Suffolk County has sued the owners of an Eastport farm for which it recently acquired development rights, accusing it of running an illegal junkyard.
In June, the county closed on a $1.69 million deal under its farmland protection program for development rights to the Ringhoff Family Farm. Terms prohibit use of the 141-acre site for dumping solid waste, vehicle storage and excavating on the grounds — all of which county officials allege have taken place in recent months.
“Suffolk County taxpayers did not purchase the Ringhoff Farm’s development rights in order for it to be used as a junkyard,” County Executive Steve Bellone said in a statement, calling the use a “blatant abuse” of the farmland protection program. “This program is part of our commitment to preserve open space and ensure the continued agricultural use.”

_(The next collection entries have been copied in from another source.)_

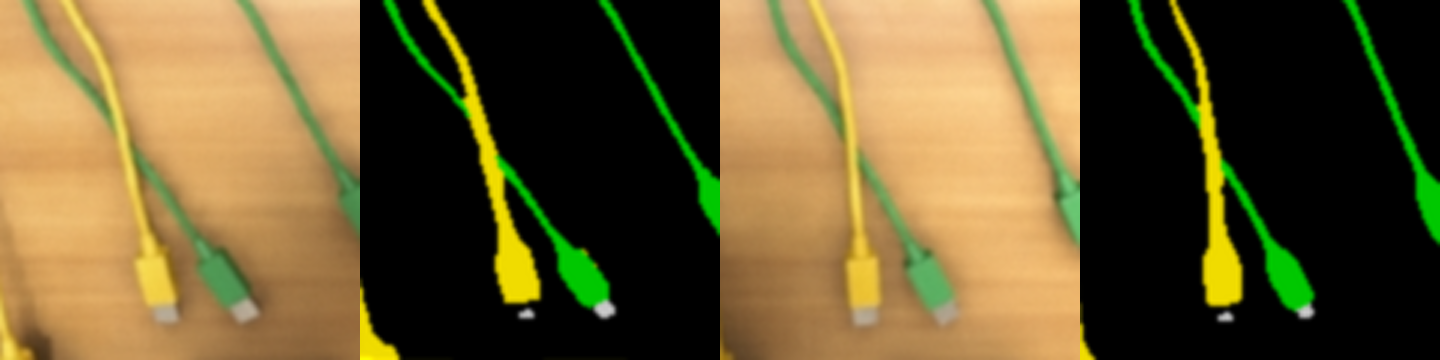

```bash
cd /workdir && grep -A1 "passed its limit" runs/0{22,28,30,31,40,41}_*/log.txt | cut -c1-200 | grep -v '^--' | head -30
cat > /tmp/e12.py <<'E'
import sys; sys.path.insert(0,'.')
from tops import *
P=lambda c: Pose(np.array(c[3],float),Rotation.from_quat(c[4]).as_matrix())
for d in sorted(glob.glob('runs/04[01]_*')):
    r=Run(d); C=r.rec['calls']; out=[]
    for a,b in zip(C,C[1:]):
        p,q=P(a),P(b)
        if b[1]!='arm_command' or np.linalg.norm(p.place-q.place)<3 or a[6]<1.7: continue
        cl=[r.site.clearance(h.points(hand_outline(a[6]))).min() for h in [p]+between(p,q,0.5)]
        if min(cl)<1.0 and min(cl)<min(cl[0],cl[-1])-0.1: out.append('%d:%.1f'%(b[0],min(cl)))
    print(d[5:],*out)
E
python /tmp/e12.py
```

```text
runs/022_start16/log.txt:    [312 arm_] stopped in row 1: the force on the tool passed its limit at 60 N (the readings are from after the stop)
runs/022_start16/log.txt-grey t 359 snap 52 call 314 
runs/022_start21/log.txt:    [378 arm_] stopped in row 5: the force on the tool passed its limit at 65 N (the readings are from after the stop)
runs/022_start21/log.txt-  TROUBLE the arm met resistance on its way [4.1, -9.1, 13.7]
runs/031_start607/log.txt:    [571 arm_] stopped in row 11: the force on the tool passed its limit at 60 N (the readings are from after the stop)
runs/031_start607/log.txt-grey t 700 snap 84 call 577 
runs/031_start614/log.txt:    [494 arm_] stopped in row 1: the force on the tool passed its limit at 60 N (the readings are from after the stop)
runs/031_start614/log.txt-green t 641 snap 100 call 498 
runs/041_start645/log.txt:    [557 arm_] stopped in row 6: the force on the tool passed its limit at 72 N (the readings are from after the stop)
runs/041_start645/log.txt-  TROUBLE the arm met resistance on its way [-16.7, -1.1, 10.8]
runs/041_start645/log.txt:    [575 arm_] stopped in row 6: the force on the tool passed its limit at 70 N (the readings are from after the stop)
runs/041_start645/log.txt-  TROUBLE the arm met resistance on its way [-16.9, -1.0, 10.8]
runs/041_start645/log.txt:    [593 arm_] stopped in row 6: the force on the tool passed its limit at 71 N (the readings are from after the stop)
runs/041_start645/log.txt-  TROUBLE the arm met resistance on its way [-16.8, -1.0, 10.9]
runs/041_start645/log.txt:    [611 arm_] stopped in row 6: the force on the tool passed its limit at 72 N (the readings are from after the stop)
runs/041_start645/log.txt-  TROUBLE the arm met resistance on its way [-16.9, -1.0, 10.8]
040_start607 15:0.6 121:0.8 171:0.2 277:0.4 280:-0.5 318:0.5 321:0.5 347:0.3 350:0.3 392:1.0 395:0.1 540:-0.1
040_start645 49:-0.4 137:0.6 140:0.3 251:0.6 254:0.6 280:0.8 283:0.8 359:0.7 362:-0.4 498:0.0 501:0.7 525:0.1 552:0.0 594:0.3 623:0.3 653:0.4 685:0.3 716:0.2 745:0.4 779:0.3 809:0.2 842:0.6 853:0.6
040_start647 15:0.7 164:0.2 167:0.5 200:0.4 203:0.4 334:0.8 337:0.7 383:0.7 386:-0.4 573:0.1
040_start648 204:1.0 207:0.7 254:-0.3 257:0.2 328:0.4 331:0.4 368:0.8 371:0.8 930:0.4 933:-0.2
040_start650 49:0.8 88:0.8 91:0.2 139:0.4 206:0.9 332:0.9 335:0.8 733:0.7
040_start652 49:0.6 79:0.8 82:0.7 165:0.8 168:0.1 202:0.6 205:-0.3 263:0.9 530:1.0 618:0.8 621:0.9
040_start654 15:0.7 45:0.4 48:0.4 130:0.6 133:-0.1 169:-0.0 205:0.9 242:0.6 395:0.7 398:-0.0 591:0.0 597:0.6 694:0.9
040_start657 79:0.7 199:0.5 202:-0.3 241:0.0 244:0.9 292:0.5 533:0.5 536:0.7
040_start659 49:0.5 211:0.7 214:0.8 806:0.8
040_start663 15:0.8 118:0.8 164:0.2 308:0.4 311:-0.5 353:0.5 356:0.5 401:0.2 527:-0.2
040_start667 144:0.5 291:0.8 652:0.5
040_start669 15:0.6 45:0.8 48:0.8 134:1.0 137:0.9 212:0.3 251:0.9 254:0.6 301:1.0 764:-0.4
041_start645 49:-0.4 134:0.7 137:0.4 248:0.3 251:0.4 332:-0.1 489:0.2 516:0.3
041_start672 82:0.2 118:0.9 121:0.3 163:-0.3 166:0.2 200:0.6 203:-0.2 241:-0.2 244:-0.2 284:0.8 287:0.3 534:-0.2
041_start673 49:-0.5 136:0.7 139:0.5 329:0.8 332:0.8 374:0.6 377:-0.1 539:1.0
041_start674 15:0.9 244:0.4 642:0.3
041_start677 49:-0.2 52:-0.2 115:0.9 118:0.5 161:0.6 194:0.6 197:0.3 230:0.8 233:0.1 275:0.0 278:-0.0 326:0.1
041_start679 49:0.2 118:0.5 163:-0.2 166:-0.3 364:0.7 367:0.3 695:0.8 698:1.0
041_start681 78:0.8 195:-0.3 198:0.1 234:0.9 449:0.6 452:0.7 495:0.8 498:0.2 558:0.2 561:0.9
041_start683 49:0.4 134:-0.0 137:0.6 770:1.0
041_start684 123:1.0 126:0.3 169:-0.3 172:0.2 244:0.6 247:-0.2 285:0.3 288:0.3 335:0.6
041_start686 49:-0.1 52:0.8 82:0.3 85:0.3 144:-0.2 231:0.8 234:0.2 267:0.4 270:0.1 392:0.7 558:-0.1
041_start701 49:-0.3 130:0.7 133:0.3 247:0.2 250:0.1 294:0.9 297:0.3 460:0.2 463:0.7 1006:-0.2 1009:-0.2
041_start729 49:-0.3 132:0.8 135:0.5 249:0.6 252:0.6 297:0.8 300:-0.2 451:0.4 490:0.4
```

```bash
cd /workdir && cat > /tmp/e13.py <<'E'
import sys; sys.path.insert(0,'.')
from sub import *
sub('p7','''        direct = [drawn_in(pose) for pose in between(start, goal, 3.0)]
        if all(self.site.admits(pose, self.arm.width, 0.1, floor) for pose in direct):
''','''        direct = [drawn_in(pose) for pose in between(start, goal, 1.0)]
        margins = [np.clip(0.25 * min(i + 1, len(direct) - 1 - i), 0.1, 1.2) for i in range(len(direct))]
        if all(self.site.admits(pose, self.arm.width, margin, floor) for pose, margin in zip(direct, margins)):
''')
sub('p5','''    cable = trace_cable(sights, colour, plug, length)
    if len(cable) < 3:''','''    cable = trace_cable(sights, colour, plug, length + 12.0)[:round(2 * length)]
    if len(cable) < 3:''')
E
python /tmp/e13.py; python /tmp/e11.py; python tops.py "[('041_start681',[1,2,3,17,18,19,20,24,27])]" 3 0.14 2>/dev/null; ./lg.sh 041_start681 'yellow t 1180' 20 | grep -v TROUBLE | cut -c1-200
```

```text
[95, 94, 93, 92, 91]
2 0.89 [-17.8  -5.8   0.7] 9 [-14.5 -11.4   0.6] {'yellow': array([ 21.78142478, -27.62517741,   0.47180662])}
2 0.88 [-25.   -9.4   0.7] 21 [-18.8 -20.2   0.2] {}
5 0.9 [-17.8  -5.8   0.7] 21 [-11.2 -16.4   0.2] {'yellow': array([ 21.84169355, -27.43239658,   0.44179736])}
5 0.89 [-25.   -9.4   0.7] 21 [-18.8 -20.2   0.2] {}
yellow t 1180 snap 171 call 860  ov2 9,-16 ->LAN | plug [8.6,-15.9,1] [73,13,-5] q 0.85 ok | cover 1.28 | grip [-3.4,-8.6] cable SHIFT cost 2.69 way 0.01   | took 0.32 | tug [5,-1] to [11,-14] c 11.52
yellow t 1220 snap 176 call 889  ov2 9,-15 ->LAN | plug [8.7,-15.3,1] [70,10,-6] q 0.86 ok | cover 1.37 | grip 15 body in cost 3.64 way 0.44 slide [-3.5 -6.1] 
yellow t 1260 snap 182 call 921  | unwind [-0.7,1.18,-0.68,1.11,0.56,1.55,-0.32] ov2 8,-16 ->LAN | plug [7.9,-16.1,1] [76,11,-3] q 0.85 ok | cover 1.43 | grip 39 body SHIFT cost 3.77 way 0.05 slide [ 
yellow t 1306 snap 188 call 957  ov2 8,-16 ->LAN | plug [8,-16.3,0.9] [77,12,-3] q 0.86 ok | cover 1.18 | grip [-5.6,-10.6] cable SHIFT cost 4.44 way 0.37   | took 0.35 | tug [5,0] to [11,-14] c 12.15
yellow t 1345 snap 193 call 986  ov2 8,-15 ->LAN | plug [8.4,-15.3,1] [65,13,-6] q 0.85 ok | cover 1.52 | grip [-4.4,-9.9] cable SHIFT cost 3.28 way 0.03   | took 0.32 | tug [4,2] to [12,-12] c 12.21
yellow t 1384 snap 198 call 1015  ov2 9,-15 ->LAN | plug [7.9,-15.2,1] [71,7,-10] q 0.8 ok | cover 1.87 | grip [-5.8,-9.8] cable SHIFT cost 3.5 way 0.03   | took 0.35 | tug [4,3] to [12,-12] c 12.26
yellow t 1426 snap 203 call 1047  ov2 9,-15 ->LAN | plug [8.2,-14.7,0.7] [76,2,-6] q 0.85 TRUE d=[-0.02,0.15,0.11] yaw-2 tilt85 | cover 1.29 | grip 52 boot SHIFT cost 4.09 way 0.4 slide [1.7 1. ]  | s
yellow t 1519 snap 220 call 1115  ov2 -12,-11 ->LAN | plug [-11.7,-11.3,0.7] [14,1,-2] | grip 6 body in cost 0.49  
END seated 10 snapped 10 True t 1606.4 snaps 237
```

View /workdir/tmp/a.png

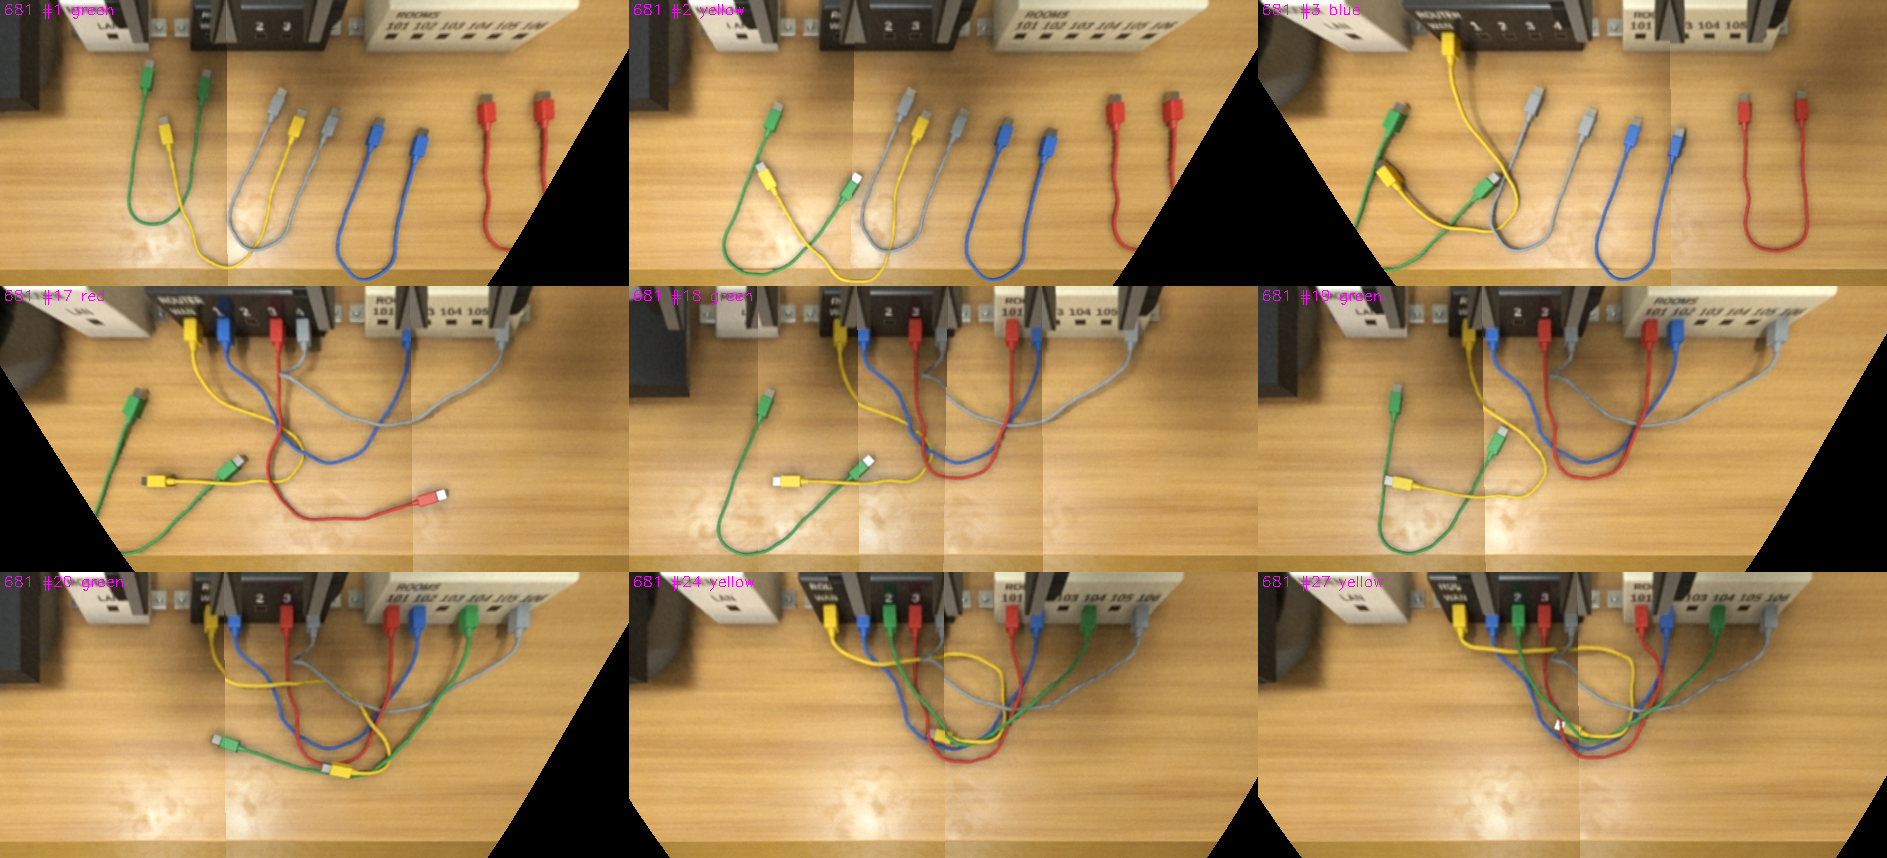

The county said it has obtained a temporary order from state Supreme Court barring farm owners from committing new violations as it seeks damages and removal of debris.
A Ringhoff attorney was not listed on the lawsuit’s online record yesterday Monday. A woman who answered the phone at the home of William Ringhoff — previously identified by the county as a family representative — declined to comment.
Upon announcing their efforts to acquire development rights, county officials said the deal would allow the Ringhoff family to continue operating a fresh produce stand at county roads 51 and 55, which they said offered “some of Suffolk’s finest peaches, potatoes, tomatoes and ears of corn to passersby.”
William Ringhoff said at the time that “joining the farmland development rights program ... will enable the family to purchase much-needed upgrades and additions to our farm equipment, and provide some financial security as we move forward. The proceeds will go a long way in enabling us to continue farming.”